What hurts is the way we treat older people, even if not on purpose, and I say, it hurts, because sooner or later we will be treated like that. At the same time we must be aware of our age and our experiences; if we are not, the gap between those who are younger, like our students, and us will widen with every day. Signs that you are getting old are you begin to whine that students learned more and better when you were at that age, in short everything was better in the past. Take of those pink glasses, memory is playing a trick on you, life was not better, it was just different. At a New Years party in Big City several years ago, now teenage daughter saw for the first time a manual typewriter, the preferred medium of the writer using it. She looked at the machine and asked innocently, what is this? These are great moments of realization in the difference of sensual experiences kids grow up now. How long is the average scene in a movie today? How long was it twenty years ago? No wonder kids have a hard time concentrating on long lectures. These moments of realization – remember? According to teenage daughter I am part of living history myself since I experienced the Cold War – can take us by surprise. We are all turning old, but we are not ceasing to think, nor do we necessarily guard old ideas. Gadamer was sixty when "Truth and Method" appeared, and he continued to be actively engaged in philosophical discourse until his death with hundred and two. (What a relief! This means I still have time to come up with at least some ideas. Luckily I am not in math, I think they peak in their late twenties and early thirties! One thing going for the humanities!)

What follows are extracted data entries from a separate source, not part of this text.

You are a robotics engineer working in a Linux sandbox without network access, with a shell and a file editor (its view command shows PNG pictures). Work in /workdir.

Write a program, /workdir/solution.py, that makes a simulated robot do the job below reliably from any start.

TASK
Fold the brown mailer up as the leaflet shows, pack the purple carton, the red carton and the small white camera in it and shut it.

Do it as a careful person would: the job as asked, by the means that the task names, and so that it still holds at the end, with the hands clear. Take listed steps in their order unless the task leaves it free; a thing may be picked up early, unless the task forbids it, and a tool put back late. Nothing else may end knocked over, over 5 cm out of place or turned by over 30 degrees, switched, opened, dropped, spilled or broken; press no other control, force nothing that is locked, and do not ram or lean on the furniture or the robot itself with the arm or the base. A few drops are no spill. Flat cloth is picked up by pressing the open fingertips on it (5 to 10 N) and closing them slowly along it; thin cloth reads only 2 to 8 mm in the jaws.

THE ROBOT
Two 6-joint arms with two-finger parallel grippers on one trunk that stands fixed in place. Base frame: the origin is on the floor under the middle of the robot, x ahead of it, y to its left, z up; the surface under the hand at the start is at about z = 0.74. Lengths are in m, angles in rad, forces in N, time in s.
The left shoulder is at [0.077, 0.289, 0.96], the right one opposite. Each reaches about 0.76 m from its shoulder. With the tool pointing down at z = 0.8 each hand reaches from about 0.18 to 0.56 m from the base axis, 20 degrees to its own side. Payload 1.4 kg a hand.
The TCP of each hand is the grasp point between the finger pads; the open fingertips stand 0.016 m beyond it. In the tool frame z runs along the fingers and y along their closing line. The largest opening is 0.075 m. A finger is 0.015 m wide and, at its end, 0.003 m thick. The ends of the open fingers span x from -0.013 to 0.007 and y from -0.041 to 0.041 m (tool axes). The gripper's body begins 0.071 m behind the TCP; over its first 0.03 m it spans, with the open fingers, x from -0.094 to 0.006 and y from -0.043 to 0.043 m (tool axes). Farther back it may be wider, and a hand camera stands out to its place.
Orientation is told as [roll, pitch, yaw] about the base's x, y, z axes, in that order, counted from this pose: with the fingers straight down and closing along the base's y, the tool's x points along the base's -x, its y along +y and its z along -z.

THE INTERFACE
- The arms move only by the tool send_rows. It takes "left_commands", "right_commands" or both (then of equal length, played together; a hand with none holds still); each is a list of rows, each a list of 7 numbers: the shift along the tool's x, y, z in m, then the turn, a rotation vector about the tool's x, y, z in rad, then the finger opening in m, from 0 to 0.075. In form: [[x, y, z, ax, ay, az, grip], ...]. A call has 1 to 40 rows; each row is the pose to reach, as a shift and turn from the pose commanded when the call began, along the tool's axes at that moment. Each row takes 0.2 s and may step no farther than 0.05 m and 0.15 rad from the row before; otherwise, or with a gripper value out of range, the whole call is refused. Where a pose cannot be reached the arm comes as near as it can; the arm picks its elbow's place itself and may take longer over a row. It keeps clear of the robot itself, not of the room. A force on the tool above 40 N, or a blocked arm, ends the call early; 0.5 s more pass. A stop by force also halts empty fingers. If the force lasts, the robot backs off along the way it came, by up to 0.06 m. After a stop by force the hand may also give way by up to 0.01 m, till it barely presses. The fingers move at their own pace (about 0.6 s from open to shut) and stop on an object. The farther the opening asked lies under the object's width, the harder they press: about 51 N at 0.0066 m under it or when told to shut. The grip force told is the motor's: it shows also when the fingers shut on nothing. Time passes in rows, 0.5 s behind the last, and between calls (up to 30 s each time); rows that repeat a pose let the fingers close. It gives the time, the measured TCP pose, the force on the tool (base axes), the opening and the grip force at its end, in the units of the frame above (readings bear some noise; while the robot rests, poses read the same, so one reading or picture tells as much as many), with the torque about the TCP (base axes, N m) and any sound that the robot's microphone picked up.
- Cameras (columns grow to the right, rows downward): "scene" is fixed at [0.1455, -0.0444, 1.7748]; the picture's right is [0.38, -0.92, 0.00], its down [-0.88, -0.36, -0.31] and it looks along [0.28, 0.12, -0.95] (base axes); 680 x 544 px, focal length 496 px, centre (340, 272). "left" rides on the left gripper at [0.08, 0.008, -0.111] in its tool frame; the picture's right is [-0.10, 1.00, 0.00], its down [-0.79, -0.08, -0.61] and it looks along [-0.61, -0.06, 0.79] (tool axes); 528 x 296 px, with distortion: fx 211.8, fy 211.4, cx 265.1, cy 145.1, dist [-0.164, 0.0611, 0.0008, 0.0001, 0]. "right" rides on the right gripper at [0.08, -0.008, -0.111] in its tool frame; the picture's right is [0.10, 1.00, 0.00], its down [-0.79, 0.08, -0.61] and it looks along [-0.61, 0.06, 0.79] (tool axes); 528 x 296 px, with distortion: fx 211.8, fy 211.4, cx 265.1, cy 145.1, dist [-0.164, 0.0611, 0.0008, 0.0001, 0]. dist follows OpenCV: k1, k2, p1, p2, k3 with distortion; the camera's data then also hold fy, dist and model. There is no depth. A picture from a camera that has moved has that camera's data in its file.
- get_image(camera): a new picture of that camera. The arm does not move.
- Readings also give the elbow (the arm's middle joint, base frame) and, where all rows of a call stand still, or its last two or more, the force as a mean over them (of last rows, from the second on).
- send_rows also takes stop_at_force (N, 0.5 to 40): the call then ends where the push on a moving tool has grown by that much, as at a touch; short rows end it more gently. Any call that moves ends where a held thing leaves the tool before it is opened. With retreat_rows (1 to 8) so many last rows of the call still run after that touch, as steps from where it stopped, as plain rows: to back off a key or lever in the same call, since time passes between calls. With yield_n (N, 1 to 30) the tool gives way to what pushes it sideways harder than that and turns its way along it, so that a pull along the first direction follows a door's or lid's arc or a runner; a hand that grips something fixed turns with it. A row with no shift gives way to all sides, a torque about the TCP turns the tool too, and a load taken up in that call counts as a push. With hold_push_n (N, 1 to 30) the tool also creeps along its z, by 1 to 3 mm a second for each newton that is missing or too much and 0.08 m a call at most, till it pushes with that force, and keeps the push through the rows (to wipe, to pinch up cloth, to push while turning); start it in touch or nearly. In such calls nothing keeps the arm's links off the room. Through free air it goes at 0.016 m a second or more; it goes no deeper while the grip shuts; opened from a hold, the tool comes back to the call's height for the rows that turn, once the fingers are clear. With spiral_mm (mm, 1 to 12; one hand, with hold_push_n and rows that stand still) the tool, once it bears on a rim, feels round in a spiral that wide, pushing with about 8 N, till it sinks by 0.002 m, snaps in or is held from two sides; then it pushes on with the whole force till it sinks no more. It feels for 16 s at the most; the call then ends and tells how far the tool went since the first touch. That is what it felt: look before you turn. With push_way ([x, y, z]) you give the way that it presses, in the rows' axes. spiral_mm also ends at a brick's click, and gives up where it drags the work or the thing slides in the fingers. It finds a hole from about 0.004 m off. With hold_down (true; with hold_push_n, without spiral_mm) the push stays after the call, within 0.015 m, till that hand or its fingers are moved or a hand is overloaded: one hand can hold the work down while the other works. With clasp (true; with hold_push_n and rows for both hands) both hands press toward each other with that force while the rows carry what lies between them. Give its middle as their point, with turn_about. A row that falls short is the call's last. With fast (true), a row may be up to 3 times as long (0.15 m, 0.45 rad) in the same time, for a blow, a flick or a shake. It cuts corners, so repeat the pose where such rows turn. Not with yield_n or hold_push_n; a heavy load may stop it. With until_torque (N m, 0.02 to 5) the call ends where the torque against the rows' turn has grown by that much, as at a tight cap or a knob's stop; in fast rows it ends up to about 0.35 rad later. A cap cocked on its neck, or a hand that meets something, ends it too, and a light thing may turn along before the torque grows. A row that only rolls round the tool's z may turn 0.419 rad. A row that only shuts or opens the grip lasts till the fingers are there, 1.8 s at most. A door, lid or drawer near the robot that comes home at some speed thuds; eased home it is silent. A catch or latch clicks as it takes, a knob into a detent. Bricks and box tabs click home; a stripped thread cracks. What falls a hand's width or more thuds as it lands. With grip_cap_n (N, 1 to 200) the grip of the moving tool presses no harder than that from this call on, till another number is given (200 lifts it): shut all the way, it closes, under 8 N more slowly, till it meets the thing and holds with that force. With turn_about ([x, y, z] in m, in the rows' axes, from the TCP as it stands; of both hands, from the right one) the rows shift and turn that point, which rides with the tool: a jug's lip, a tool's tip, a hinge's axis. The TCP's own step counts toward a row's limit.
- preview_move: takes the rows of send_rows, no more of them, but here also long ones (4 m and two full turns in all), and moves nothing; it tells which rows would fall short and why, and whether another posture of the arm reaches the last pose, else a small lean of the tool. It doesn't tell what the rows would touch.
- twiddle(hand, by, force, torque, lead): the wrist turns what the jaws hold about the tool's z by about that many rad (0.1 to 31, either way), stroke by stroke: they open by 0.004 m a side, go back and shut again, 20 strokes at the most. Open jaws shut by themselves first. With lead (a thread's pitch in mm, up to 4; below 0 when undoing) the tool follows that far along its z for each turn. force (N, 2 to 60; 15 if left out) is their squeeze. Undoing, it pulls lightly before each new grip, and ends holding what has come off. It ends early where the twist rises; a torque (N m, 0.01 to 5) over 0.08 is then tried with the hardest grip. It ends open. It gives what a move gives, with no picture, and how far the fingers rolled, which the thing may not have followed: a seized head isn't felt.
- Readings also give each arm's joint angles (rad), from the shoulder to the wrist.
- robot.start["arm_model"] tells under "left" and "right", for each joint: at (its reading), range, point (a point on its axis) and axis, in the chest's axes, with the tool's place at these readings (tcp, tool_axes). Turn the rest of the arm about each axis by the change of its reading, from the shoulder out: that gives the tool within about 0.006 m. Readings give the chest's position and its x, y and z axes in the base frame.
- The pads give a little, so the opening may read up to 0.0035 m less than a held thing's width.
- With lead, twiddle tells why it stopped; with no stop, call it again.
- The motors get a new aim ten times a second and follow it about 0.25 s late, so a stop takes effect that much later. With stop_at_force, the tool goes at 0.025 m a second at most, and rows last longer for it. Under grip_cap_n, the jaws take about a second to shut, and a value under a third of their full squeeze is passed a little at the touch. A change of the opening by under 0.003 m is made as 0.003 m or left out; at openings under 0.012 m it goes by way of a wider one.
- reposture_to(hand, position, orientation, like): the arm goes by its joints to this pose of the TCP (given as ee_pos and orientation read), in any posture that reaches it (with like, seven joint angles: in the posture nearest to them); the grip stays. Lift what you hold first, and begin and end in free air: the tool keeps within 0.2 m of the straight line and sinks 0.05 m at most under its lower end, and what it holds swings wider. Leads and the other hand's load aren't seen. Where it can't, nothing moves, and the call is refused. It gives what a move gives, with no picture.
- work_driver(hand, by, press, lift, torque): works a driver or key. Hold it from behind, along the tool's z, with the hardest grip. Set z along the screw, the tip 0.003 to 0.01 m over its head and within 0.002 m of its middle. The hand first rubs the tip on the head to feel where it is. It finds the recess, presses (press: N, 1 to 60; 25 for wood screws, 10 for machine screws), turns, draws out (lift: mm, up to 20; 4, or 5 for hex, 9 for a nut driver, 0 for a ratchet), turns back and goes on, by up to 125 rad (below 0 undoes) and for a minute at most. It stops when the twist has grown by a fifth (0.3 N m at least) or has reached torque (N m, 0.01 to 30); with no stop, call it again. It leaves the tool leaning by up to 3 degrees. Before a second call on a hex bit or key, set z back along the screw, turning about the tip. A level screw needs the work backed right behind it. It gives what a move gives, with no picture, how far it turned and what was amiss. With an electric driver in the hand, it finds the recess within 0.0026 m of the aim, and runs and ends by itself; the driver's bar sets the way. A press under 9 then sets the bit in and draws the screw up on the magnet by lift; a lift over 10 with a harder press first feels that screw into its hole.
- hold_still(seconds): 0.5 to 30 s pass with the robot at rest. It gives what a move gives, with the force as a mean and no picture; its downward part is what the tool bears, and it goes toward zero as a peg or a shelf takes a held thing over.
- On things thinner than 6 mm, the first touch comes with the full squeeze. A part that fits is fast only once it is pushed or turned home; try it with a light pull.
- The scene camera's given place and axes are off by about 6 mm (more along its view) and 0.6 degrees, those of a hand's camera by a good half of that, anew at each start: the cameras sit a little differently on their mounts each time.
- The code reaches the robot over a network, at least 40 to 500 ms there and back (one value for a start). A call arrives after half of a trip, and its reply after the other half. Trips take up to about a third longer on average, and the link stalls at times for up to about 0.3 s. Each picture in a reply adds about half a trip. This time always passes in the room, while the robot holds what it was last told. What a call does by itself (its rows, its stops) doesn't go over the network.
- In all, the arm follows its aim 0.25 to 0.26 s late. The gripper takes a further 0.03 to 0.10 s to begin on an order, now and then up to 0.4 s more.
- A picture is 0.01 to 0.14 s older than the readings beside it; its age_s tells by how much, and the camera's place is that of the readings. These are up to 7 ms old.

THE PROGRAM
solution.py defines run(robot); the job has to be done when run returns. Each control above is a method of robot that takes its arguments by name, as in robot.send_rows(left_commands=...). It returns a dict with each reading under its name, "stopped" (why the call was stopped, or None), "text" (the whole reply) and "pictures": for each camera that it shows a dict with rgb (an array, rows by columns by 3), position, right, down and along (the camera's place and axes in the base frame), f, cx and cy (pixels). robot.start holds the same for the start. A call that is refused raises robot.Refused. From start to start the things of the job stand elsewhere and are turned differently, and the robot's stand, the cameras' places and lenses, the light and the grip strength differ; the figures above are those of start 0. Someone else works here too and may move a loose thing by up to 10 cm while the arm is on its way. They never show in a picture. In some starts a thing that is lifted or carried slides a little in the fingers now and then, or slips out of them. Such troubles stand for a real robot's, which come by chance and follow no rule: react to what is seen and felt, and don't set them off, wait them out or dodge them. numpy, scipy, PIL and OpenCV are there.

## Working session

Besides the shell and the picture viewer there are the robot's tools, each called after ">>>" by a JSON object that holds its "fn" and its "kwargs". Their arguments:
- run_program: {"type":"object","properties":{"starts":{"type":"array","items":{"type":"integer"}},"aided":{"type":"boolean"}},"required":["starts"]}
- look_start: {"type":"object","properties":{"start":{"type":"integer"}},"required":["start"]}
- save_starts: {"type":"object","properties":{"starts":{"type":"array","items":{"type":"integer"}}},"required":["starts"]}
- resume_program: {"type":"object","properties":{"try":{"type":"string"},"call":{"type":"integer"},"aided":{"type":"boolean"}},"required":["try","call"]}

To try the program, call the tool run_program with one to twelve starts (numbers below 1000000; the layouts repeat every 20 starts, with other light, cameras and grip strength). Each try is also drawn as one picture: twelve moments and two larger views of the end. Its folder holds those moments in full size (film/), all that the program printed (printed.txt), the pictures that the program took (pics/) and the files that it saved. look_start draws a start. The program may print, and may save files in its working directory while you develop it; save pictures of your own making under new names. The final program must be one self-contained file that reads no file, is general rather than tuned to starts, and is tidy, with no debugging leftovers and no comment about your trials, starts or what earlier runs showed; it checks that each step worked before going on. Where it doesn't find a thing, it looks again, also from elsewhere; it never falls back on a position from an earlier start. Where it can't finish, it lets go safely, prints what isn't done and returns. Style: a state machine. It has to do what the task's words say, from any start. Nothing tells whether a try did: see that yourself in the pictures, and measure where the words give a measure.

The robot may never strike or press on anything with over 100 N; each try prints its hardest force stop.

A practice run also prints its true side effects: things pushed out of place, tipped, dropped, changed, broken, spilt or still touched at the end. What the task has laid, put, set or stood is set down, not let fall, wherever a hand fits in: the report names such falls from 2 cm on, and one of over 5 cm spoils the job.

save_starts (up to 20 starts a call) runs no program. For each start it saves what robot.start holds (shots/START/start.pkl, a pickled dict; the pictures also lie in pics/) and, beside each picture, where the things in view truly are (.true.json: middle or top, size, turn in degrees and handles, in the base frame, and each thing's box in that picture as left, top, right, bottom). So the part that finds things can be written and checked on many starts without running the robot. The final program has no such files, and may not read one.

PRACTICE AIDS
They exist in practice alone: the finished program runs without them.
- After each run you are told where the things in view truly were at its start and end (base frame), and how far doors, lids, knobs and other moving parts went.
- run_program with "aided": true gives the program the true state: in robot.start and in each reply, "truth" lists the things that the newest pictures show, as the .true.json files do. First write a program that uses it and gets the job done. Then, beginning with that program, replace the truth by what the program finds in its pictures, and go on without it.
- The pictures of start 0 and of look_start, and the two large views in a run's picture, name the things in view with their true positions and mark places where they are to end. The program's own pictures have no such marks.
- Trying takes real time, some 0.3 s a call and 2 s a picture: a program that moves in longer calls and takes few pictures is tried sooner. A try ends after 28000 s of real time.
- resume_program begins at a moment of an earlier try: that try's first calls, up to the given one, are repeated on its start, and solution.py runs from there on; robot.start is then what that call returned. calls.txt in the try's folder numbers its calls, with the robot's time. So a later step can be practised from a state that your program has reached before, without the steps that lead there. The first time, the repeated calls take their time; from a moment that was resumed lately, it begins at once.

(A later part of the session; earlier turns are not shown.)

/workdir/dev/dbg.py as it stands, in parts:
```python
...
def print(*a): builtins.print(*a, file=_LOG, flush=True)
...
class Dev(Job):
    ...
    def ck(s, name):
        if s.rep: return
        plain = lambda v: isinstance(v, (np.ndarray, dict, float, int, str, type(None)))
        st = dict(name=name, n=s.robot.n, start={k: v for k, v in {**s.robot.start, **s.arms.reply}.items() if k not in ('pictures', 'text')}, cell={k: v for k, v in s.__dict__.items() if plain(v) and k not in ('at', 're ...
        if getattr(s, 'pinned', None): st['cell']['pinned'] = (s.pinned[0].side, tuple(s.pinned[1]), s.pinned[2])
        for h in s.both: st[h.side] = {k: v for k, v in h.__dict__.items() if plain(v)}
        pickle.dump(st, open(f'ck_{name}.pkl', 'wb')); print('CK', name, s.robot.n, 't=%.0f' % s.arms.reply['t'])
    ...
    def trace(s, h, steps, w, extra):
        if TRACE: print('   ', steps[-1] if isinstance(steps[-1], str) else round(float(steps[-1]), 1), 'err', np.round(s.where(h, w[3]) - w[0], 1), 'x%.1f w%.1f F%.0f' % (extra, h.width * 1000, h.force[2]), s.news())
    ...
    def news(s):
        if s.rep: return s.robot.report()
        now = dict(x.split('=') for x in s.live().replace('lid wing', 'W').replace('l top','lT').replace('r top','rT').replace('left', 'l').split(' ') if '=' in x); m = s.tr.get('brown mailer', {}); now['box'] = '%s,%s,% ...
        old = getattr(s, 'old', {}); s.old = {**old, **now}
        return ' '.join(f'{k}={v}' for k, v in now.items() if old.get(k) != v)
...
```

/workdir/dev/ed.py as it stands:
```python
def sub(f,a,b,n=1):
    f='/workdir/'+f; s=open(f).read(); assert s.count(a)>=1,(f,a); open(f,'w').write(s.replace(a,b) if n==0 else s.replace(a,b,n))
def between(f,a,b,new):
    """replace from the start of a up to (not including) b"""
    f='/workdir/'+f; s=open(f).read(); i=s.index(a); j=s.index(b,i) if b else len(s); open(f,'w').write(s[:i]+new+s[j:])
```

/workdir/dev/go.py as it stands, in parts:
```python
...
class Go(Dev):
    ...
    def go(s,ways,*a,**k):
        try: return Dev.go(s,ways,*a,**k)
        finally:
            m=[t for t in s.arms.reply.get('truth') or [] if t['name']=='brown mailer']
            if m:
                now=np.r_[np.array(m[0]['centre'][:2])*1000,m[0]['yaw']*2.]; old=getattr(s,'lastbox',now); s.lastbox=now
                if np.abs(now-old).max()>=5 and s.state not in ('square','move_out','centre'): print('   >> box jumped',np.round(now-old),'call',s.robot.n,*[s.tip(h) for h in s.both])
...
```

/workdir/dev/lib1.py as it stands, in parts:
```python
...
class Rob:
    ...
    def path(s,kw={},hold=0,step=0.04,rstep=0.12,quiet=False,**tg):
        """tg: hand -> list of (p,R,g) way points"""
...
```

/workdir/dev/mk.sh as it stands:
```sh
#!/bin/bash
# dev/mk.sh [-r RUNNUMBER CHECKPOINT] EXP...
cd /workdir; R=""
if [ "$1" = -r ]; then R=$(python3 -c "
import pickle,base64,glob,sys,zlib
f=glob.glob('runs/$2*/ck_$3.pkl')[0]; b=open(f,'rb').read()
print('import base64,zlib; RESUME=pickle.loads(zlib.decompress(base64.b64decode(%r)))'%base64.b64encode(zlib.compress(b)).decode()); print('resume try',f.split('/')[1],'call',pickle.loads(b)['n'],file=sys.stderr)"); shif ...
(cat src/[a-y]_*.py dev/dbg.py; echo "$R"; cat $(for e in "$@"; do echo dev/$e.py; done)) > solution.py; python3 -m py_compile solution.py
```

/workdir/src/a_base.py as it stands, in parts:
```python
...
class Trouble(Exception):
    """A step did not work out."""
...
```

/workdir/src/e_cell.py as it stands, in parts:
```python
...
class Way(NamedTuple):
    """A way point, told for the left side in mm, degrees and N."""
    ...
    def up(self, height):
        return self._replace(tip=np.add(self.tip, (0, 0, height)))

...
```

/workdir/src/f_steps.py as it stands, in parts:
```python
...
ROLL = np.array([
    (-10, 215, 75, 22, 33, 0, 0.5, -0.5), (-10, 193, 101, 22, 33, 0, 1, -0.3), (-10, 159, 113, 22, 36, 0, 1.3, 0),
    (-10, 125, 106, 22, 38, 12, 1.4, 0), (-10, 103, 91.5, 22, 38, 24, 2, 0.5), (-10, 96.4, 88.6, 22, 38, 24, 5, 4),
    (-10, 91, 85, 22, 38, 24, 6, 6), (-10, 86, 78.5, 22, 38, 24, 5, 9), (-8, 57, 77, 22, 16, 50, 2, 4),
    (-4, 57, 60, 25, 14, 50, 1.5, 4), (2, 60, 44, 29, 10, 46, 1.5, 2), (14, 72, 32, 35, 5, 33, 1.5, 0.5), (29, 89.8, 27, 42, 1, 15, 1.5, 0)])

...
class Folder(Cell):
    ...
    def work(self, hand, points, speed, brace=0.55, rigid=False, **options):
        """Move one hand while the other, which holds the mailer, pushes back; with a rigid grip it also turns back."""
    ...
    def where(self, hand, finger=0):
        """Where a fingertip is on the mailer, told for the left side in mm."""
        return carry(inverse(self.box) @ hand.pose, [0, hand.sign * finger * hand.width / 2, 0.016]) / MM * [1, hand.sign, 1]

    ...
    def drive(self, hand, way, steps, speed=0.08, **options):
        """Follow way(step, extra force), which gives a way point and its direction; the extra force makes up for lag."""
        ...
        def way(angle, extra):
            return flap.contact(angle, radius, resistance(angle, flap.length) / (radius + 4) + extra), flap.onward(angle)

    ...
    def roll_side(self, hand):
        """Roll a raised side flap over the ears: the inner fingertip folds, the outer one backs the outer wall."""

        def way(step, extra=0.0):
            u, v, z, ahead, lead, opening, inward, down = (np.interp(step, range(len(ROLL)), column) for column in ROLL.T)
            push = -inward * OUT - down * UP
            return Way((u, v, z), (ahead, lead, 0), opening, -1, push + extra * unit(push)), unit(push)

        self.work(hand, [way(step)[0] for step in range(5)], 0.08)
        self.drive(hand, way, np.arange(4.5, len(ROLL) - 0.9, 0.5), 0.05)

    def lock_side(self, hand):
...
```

Being less afraid of death will help us to accept old age more easily. So I will plant some flowers, see them grow and go dormant and die, but then enjoy new growth in spring. I highly recommend that to everyone in academia or education in general. Gardening reduces stress, and is much cheaper than anti-depressants, as long as you do not go overboard or start out with collecting orchids or bonsais. A flower pot in the window sill with some herbs is a good beginning.
Squirrel update: Inspection by tall person revealed no sign of a squirrel invasion in the attic, no traces, nothing, not even of a single squirrel. Looks of disbelief were exchanged and I swore that I do not have any bats in the belfry.